LangChain は、開発者がカスタムチェーンやエージェントを簡単に作成できるよう高レベルなインターフェースを提供するだけでなく、そのまま使える事前構築済みのコンポーネントも多数用意しています。
これらコンポーネントは主にコミュニティ主導で開発されています。主な特徴は以下の通りです。
- 約 20 種類のチェーンの実装
- 6 種類の汎用エージェントタイプの実装(ツールを使用し、外部世界と対話するために特別に設計されたチェーン)

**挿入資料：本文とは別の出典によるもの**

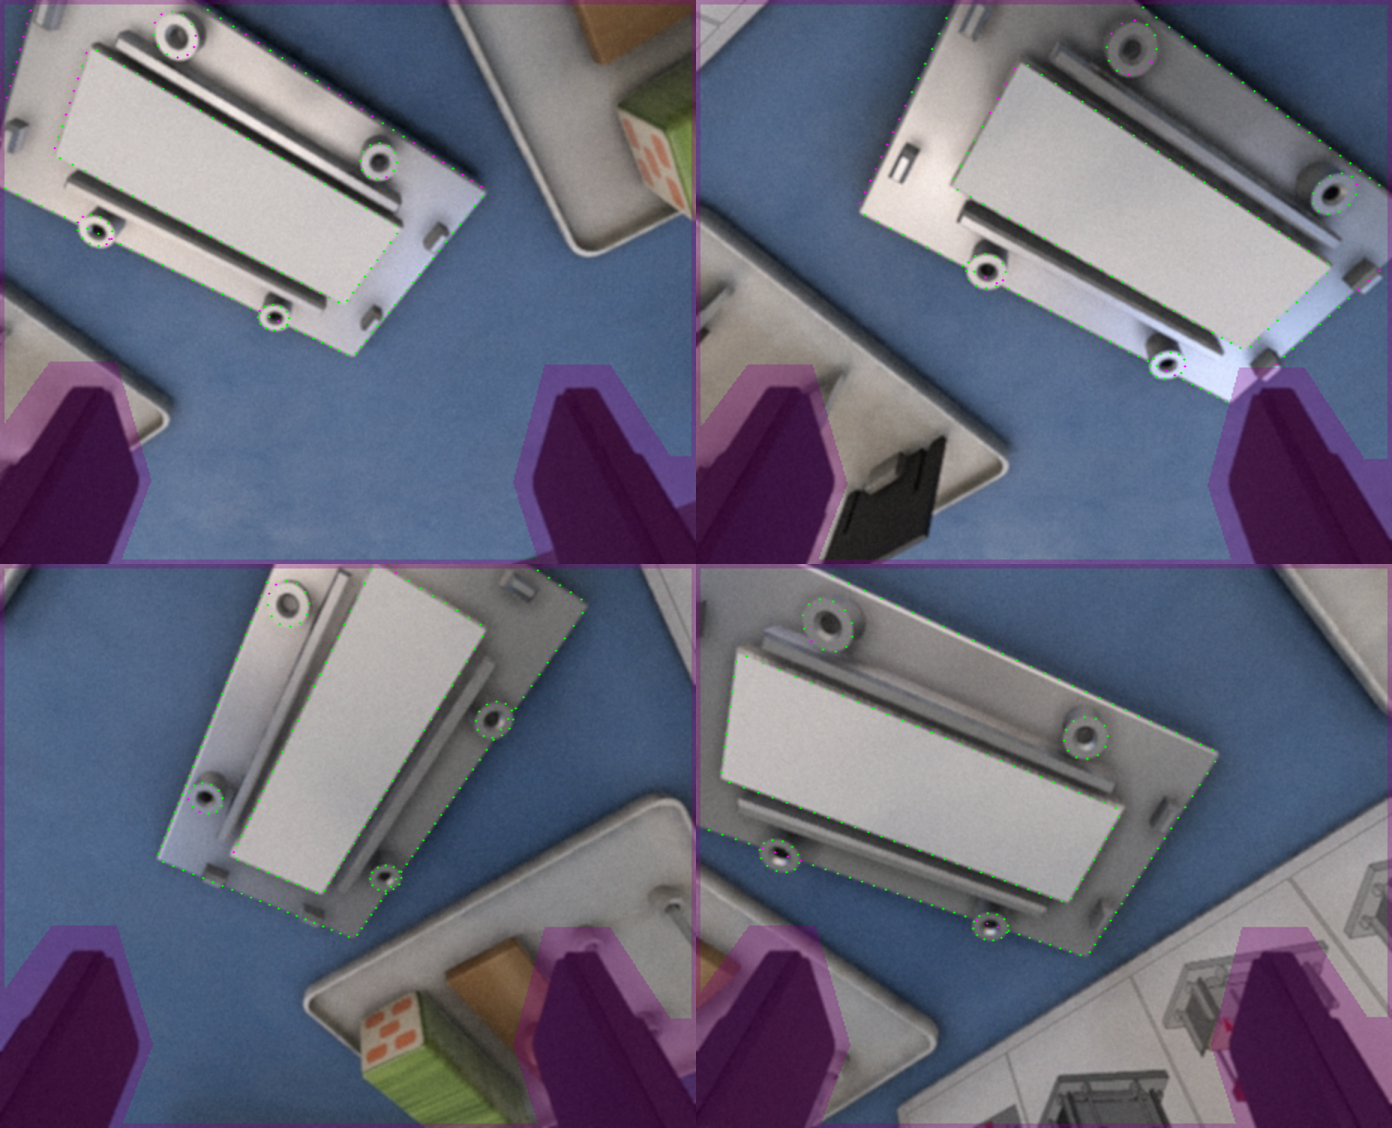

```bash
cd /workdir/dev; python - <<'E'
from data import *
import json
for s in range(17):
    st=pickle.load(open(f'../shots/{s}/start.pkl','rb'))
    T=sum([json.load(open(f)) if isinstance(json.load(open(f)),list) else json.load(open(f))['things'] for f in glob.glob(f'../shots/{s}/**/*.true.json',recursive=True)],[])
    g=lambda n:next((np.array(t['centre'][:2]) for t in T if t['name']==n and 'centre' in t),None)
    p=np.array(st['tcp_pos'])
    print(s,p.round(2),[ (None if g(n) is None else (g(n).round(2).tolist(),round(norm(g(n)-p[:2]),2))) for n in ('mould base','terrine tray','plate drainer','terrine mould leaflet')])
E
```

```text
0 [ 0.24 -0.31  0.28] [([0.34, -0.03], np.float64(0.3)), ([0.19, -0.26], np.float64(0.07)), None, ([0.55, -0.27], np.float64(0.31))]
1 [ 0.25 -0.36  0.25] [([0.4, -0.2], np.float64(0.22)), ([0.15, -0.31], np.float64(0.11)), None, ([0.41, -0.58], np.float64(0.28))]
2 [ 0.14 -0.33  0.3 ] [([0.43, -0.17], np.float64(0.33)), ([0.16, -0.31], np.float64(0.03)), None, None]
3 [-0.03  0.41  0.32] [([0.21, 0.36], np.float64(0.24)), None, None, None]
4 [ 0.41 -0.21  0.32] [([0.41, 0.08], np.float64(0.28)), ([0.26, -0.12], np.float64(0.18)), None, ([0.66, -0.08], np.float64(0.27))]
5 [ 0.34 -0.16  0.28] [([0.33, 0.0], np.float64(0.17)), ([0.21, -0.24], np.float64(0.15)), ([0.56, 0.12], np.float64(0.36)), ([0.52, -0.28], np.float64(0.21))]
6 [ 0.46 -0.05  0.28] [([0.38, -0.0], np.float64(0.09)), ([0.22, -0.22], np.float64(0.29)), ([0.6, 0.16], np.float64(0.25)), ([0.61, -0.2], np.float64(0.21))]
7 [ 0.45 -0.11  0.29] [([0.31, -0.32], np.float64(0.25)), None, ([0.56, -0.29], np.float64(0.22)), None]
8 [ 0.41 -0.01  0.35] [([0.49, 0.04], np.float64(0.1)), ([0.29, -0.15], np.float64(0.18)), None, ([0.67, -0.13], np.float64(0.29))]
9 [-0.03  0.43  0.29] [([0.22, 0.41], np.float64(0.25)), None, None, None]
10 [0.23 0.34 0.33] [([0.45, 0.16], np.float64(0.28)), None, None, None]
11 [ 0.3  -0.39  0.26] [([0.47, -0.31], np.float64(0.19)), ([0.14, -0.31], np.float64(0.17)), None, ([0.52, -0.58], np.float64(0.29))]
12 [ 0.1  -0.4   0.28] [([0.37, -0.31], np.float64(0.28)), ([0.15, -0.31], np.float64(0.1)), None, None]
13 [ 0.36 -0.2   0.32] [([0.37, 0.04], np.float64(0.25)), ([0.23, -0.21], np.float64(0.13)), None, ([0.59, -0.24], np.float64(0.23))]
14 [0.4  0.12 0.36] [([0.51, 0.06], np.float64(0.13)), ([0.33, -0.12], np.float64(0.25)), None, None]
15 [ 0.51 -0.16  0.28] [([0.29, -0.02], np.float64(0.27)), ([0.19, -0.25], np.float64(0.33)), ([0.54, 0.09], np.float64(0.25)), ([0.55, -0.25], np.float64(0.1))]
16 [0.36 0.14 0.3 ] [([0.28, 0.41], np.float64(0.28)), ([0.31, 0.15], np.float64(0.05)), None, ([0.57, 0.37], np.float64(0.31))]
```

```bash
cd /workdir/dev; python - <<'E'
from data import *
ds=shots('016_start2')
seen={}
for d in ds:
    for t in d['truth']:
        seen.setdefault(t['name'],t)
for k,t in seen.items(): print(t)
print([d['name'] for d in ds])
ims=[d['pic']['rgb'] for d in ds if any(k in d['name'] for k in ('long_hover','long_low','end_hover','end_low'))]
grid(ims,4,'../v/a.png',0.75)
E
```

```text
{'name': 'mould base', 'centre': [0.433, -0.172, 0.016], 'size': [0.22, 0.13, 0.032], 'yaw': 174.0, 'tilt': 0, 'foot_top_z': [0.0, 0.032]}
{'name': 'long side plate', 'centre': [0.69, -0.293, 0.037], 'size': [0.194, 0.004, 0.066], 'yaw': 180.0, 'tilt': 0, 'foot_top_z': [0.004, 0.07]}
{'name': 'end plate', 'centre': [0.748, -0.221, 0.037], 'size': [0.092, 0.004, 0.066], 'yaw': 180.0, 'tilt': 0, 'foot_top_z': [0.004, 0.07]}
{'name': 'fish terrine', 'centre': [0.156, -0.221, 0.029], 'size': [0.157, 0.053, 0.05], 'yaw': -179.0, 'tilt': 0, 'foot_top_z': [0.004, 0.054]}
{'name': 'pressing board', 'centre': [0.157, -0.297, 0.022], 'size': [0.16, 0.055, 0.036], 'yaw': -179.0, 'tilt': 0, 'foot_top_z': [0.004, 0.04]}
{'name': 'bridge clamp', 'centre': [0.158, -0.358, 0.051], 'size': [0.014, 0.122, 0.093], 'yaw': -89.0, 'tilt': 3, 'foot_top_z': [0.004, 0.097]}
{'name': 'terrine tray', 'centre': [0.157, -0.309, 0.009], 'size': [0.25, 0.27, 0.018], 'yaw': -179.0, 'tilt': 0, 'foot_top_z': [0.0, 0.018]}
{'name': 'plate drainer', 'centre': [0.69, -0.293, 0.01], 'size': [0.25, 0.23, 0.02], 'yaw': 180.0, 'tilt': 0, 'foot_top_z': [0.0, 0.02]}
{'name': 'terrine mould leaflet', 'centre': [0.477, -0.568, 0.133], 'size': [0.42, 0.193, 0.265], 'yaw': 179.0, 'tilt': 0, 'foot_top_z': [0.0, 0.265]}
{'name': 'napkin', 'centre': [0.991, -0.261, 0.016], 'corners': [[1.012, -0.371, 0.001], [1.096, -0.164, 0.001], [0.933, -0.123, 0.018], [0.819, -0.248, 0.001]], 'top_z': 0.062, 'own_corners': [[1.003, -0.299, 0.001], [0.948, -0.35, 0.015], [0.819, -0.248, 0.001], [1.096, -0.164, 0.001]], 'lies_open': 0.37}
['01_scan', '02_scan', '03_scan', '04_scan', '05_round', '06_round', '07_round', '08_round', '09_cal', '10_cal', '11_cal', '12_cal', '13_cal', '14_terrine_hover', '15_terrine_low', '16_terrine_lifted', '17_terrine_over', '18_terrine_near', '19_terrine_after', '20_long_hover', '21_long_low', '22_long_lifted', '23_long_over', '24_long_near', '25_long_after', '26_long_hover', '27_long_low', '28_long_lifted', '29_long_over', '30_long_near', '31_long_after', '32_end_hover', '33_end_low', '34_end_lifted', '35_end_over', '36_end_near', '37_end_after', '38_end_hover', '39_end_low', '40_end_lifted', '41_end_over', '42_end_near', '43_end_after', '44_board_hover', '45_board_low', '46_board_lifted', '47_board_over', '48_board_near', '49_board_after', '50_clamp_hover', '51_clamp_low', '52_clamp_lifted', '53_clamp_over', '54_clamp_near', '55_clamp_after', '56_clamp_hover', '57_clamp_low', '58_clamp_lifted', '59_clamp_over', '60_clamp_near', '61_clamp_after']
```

- 7 種類の「Agent Toolkits」の実装(特定のタスクを達成するために、特定のツールのセットを備えたエージェント)
今後の計画
前述の通り、私たちは言語モデルが新しいタイプの高価値なアプリケーションの可能性を開いていると考えています。しかし、特に本番環境においてこれらのアプリケーションを作成・維持するのは依然として容易ではありません。
私たちの最近のリリースは、こうした課題への対応に焦点を当てています。
TypeScript パッケージを Python と機能面で同等にすることで、フルスタックおよびフロントエンド開発者が LLM アプリケーションを作成しやすくします。
LLM が返すテキストに対する安全性とガイダンスを強化するため、複数の OutputParsers を実装しました。
より複雑で必要なドキュメント検索を実現できるよう、Retriever abstraction を導入します。
Weights & Bases や AIM、ClearML などのソリューションとの連携を構築し、LLM アプリケーションの観測性と実験機能を高めます。
今後も LangChain に新機能を追加し、以下のような提供を行っていきます。
- アプリケーションのプロトタイピングを迅速に行えるようにする
- プロトタイプから本番環境への移行におけるギャップを埋める
私たちは、これからどのようなものが作られるかを見ることと、あなた方をより多くサポートすることに対して非常に興奮しています。また、LangChain コミュニティ全体に心から感謝申し上げます。LangChain は引き続きオープンソースとして開発者に焦点を当てていきますが、今回の資金調達により、さらに次のレベルへと引き上げるためのリソースを投入することが可能になりました。